The ECB, the Bank of Japan and five other central banks in Europe have applied negative interest rates on commercial banks’ reserves. This additional monetary policy stimulus, following large asset purchases by central banks in some of these areas, should boost the economy and thus raise inflation closer to target. However, its effectiveness may be reduced if negative interest rates undercut banks’ profits. As discussed in Box 1.2 in the latest Economic Outlook, so far these negative effects have been small but will increase in the euro area.

Negative interest rates applied to central bank reserves should lower short and longer-term market interest rates by signalling an easier monetary policy stance and encouraging banks and investors to rebalance their portfolios towards riskier assets. With unchanged monetary policy abroad, they should also weaken the domestic currency. All these effects should bolster the economy and thus banks.

However, negative interest rates may also imply direct losses for banks. The feasibility for banks to compensate these losses depends on their business models. It can be high when banks liabilities are largely in the form of inter-bank loans or bonds and stimulative monetary policy is effective in lowering market interest rates. In contrast, the feasibility will be particularly limited for banks with a large share of retail deposits. Passing negative interest rates to depositors risks widespread withdrawals when storing cash is not very costly. Thus, banks could be forced to compensate losses by raising fees and increasing, or not lowering, interest rates on loans. The chance of such an outcome, and an associated perverse impact on loan demand and growth, increases with the level and duration of negative interest rates.

So far, interest costs on banks’ funds at central banks have been limited and tiny compared to banks’ profits and the average interest rates on funds placed with the central banks are less negative than the central banks’ deposit rates (table below). This stems from various forms of exemptions (tiered reserve systems in Denmark, Japan, Norway and Switzerland; exemption for required reserves in the euro area and Japan).
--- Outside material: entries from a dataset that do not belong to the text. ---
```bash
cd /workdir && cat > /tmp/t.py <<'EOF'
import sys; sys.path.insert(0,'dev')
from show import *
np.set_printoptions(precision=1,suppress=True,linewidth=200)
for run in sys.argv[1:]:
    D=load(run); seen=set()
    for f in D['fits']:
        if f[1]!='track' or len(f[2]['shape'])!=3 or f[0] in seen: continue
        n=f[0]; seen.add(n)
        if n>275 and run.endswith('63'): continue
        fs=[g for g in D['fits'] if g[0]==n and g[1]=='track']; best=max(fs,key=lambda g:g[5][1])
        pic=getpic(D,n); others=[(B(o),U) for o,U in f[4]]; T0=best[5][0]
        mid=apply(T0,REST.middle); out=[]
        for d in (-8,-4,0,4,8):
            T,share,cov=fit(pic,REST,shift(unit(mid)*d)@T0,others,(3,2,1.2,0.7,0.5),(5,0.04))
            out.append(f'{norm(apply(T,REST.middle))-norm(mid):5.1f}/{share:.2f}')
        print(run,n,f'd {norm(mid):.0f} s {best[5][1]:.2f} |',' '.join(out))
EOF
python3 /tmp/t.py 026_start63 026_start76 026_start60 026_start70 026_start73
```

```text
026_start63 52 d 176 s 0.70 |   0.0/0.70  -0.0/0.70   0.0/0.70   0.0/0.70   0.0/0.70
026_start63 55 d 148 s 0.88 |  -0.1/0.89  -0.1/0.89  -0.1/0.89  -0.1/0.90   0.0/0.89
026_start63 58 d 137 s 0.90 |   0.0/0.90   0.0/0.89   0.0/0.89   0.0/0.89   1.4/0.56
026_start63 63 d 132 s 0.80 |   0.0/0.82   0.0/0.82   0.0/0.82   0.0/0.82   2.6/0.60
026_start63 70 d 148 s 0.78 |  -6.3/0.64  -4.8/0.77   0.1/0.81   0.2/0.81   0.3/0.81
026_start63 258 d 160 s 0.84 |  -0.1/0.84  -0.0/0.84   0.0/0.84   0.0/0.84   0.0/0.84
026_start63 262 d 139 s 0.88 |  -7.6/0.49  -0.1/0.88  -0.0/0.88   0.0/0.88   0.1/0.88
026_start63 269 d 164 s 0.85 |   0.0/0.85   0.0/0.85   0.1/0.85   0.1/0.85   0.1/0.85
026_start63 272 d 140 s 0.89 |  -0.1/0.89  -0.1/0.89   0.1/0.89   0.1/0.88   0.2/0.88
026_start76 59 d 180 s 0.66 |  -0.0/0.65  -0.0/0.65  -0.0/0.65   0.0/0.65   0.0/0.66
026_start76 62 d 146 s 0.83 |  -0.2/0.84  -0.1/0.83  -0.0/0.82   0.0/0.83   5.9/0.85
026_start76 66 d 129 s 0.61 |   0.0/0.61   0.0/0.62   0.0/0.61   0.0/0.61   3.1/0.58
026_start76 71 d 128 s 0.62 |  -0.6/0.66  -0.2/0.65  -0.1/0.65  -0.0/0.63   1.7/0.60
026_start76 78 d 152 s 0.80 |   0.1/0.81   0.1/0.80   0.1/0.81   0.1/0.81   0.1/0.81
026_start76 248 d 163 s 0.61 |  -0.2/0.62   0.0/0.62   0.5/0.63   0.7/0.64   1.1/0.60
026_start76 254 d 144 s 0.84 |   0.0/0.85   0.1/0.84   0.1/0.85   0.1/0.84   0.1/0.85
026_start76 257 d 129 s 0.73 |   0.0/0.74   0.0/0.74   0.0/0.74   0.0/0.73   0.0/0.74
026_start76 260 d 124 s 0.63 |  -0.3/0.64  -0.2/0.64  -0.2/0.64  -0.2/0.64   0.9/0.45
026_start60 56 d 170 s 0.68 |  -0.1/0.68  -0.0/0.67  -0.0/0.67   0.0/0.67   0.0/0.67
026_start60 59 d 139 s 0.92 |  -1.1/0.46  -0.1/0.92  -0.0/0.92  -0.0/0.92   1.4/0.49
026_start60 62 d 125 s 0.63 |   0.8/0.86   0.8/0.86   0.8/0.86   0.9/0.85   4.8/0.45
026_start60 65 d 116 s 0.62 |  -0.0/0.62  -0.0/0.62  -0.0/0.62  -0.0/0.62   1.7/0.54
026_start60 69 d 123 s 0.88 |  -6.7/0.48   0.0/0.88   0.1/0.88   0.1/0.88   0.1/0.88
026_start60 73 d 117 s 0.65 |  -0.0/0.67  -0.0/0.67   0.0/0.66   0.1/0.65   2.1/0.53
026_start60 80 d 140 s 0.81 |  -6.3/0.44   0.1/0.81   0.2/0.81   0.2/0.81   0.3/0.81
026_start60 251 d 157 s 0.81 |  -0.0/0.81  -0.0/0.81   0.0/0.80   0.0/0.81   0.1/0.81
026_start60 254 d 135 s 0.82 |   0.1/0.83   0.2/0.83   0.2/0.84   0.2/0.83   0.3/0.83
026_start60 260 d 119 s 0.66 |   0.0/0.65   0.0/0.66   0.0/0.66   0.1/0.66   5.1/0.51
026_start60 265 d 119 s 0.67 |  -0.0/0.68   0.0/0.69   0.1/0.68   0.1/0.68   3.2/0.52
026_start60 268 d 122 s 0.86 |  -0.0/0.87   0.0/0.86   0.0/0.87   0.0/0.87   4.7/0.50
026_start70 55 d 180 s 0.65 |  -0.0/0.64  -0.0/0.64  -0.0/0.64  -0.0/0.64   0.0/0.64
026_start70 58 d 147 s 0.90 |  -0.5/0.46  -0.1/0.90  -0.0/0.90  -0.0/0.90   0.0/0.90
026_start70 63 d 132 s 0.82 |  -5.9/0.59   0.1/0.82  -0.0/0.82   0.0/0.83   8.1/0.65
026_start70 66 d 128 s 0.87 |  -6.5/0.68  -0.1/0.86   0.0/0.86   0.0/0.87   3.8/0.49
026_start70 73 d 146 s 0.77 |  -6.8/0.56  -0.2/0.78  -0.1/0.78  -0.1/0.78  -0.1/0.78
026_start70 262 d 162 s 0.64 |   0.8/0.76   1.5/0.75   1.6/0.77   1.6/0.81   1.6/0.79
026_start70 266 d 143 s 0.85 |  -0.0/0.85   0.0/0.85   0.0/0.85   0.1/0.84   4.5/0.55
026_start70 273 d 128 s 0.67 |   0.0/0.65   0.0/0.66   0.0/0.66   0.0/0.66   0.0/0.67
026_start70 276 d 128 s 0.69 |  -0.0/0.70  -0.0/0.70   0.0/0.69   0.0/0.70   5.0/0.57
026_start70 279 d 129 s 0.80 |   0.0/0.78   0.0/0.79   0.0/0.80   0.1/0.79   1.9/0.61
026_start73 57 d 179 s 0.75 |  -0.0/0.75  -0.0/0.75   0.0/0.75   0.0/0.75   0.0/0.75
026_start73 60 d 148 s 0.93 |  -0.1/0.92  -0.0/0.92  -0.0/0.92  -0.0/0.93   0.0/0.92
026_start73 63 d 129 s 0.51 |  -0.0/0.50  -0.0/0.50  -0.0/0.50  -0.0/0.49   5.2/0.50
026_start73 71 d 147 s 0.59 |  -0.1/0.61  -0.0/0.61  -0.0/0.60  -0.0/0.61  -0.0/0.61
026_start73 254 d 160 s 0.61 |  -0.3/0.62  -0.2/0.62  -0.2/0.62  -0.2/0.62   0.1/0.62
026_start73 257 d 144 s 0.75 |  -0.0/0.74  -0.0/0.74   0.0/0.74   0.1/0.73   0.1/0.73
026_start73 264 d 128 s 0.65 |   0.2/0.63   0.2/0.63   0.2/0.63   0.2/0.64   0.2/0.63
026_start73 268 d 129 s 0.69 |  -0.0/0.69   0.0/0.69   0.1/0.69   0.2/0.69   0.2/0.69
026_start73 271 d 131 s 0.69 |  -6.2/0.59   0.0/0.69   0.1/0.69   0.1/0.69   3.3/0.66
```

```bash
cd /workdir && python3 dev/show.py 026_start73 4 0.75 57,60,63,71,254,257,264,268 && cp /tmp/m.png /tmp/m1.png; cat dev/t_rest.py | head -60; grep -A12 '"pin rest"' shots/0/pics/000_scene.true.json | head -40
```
In Sweden, the costs are reduced as banks effectively do not use the deposit facility given that they can purchase Riksbank’s certificates or use overnight fine-tuning operations that are remunerated at less negative interest rates than the deposit rate. In Japan, banks as a whole continue to earn net positive interest income from excess reserves.

In the euro area, the cost of negative interest rates for banks is going to increase with the expansion of ECB total assets and the concomitant increase in reserves for banking sector as a whole. This will not be the case for Japan. Although the Bank of Japan intends to sustain asset purchases, the negative-interest tier has been capped at around 30 trillion yen.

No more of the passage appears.